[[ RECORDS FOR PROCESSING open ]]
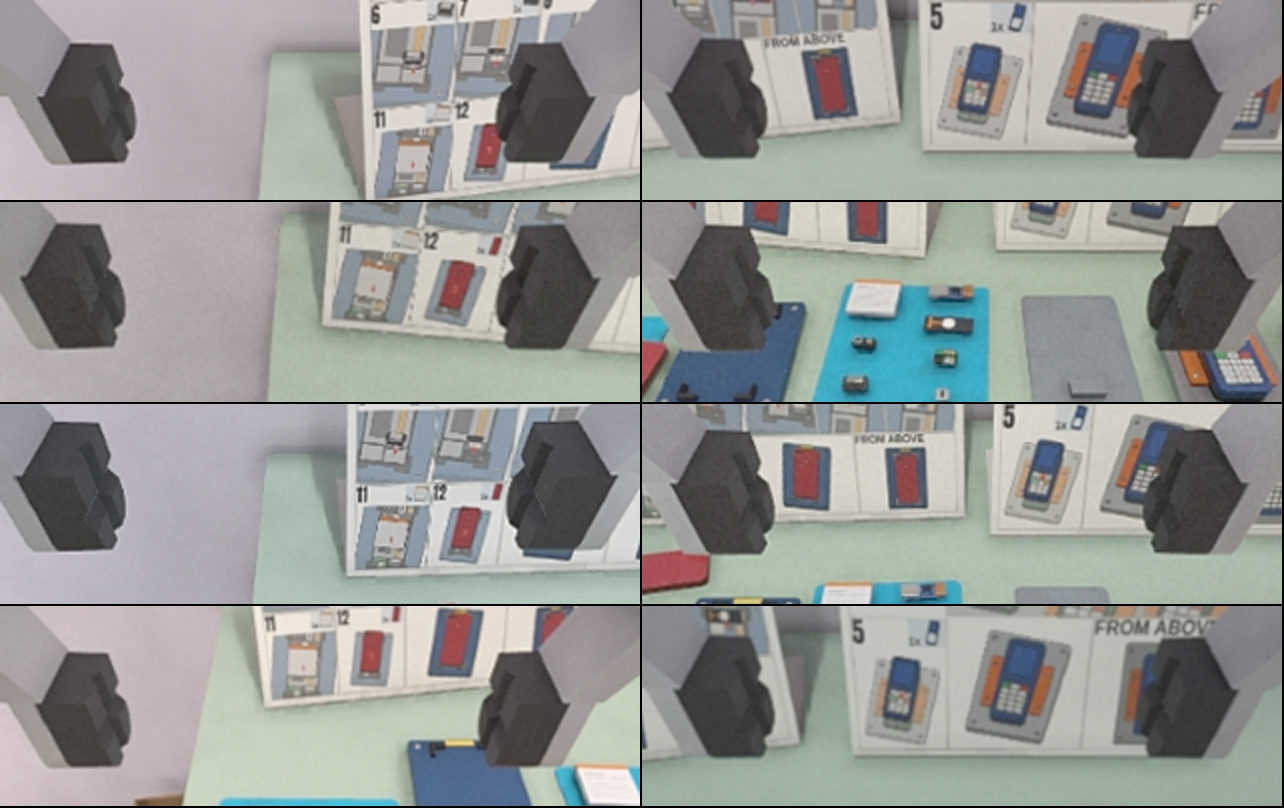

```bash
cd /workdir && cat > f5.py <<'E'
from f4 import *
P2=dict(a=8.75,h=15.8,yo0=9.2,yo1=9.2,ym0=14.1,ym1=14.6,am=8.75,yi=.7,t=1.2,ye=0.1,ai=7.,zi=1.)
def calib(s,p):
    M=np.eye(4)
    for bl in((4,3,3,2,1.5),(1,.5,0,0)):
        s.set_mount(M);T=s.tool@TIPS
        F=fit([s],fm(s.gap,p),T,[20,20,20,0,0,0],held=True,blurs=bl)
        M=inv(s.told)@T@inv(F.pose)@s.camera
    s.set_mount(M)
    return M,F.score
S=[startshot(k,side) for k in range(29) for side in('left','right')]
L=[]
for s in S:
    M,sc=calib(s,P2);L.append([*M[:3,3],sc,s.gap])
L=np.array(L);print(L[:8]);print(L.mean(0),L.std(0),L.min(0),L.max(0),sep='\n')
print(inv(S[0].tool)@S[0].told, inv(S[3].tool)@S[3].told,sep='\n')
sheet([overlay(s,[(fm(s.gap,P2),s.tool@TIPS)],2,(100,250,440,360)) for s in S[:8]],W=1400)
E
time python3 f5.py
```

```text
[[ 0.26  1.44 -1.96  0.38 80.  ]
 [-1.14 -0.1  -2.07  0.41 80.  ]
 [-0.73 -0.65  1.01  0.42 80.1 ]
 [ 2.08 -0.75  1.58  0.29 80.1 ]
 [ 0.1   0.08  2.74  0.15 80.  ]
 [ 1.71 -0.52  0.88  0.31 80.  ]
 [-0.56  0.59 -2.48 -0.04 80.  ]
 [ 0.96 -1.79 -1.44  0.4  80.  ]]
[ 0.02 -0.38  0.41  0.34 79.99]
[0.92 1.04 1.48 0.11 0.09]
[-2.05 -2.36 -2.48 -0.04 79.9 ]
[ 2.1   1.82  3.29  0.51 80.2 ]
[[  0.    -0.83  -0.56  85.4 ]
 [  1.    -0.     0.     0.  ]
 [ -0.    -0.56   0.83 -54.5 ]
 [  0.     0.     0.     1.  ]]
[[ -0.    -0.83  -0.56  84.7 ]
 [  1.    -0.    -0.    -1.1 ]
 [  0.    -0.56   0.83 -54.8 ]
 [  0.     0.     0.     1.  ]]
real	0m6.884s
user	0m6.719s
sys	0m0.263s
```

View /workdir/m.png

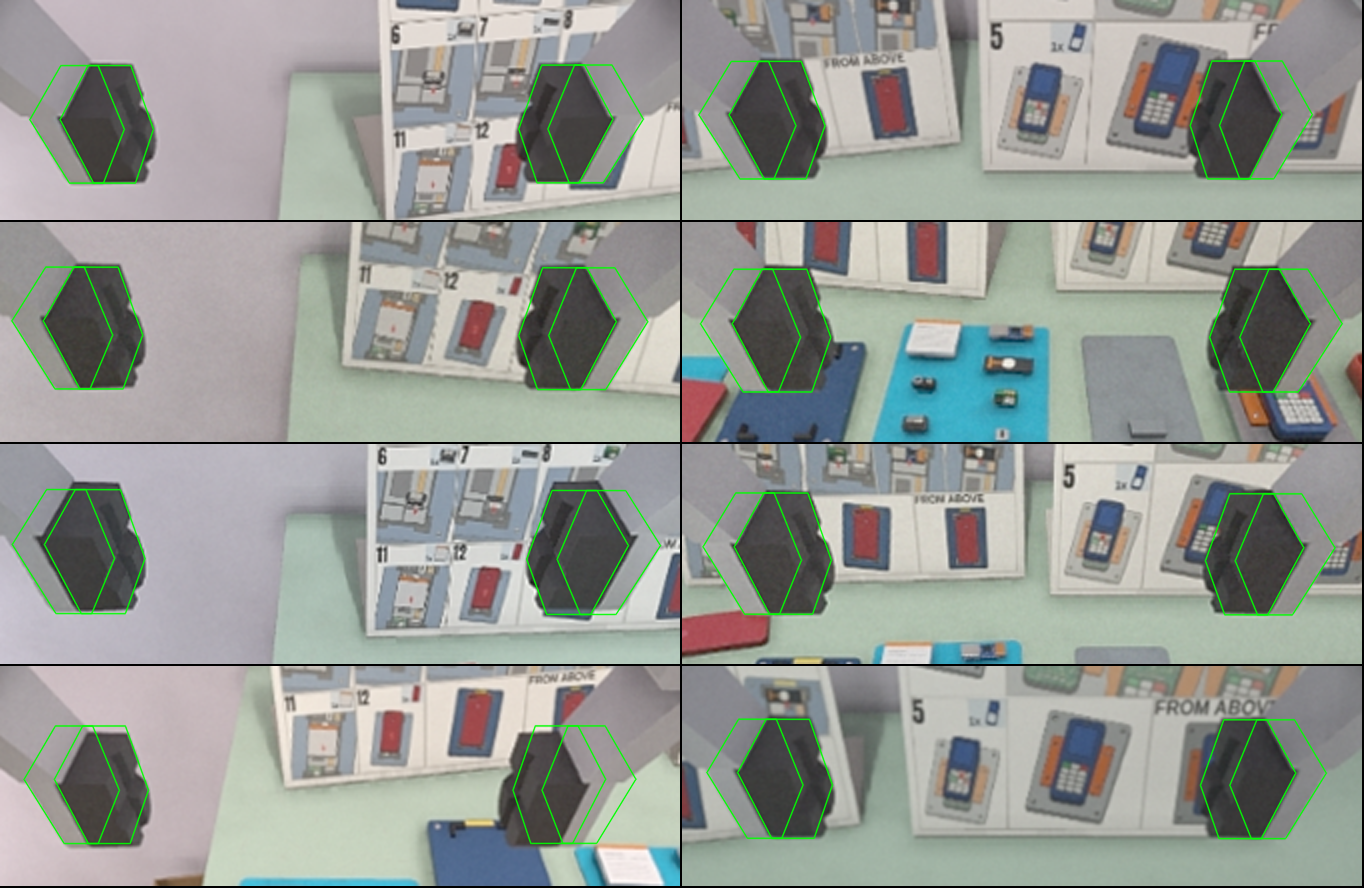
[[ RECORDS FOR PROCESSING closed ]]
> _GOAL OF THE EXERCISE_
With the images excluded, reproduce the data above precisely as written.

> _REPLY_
```bash
cd /workdir && cat > f5.py <<'E'
from f4 import *
P2=dict(a=8.75,h=15.8,yo0=9.2,yo1=9.2,ym0=14.1,ym1=14.6,am=8.75,yi=.7,t=1.2,ye=0.1,ai=7.,zi=1.)
def calib(s,p):
    M=np.eye(4)
    for bl in((4,3,3,2,1.5),(1,.5,0,0)):
        s.set_mount(M);T=s.tool@TIPS
        F=fit([s],fm(s.gap,p),T,[20,20,20,0,0,0],held=True,blurs=bl)
        M=inv(s.told)@T@inv(F.pose)@s.camera
    s.set_mount(M)
    return M,F.score
S=[startshot(k,side) for k in range(29) for side in('left','right')]
L=[]
for s in S:
    M,sc=calib(s,P2);L.append([*M[:3,3],sc,s.gap])
L=np.array(L);print(L[:8]);print(L.mean(0),L.std(0),L.min(0),L.max(0),sep='\n')
print(inv(S[0].tool)@S[0].told, inv(S[3].tool)@S[3].told,sep='\n')
sheet([overlay(s,[(fm(s.gap,P2),s.tool@TIPS)],2,(100,250,440,360)) for s in S[:8]],W=1400)
E
time python3 f5.py
```

```text
[[ 0.26  1.44 -1.96  0.38 80.  ]
 [-1.14 -0.1  -2.07  0.41 80.  ]
 [-0.73 -0.65  1.01  0.42 80.1 ]
 [ 2.08 -0.75  1.58  0.29 80.1 ]
 [ 0.1   0.08  2.74  0.15 80.  ]
 [ 1.71 -0.52  0.88  0.31 80.  ]
 [-0.56  0.59 -2.48 -0.04 80.  ]
 [ 0.96 -1.79 -1.44  0.4  80.  ]]
[ 0.02 -0.38  0.41  0.34 79.99]
[0.92 1.04 1.48 0.11 0.09]
[-2.05 -2.36 -2.48 -0.04 79.9 ]
[ 2.1   1.82  3.29  0.51 80.2 ]
[[  0.    -0.83  -0.56  85.4 ]
 [  1.    -0.     0.     0.  ]
 [ -0.    -0.56   0.83 -54.5 ]
 [  0.     0.     0.     1.  ]]
[[ -0.    -0.83  -0.56  84.7 ]
 [  1.    -0.    -0.    -1.1 ]
 [  0.    -0.56   0.83 -54.8 ]
 [  0.     0.     0.     1.  ]]
real	0m6.884s
user	0m6.719s
sys	0m0.263s
```

View /workdir/m.png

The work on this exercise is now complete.